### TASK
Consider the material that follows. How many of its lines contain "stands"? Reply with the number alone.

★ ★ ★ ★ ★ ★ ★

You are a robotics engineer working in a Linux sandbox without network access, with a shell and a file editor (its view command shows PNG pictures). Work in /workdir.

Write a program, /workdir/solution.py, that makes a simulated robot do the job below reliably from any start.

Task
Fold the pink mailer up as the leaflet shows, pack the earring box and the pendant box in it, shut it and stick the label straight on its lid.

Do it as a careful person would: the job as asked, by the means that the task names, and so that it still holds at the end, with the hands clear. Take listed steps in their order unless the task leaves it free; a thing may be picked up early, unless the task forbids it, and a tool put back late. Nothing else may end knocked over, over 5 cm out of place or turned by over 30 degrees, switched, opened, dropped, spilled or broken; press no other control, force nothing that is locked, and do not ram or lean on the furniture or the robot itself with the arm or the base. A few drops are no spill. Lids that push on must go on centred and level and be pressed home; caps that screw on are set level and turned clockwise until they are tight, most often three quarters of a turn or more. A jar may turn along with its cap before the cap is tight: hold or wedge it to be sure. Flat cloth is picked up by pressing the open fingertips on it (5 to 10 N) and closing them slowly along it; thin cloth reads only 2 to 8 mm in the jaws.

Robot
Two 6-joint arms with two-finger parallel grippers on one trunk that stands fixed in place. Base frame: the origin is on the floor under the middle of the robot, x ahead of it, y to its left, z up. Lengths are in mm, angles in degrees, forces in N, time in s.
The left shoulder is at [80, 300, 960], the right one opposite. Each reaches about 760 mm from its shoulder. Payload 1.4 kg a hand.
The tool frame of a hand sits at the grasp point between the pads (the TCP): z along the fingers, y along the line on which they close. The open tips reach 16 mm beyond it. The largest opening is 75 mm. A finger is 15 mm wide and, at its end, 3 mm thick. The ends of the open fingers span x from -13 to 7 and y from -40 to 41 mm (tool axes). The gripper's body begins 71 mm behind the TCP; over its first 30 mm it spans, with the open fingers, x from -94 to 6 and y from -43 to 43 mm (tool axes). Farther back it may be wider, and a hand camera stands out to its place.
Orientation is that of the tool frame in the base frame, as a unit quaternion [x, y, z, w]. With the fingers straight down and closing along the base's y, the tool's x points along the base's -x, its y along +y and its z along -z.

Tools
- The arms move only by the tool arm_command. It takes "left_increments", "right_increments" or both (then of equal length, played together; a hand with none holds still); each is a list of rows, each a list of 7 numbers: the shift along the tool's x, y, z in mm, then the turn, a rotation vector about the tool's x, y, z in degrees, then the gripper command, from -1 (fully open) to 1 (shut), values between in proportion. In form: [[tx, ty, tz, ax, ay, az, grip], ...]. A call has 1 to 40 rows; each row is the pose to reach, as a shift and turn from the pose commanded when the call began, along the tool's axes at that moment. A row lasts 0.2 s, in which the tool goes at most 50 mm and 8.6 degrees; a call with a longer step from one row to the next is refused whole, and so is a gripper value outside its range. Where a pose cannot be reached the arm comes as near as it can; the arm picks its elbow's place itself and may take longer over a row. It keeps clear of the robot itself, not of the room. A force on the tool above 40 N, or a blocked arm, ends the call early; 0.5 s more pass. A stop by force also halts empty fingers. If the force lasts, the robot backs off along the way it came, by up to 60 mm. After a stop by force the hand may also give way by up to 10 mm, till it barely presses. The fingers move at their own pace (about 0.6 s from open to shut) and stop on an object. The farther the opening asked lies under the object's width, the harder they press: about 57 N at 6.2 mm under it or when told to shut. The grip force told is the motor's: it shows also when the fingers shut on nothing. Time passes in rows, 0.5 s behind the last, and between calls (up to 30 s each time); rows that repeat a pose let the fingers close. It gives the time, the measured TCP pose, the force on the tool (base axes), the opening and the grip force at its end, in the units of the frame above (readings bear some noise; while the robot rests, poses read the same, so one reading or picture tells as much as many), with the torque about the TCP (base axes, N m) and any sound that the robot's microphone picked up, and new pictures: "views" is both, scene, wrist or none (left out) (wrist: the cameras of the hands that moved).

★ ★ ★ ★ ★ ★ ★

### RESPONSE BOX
2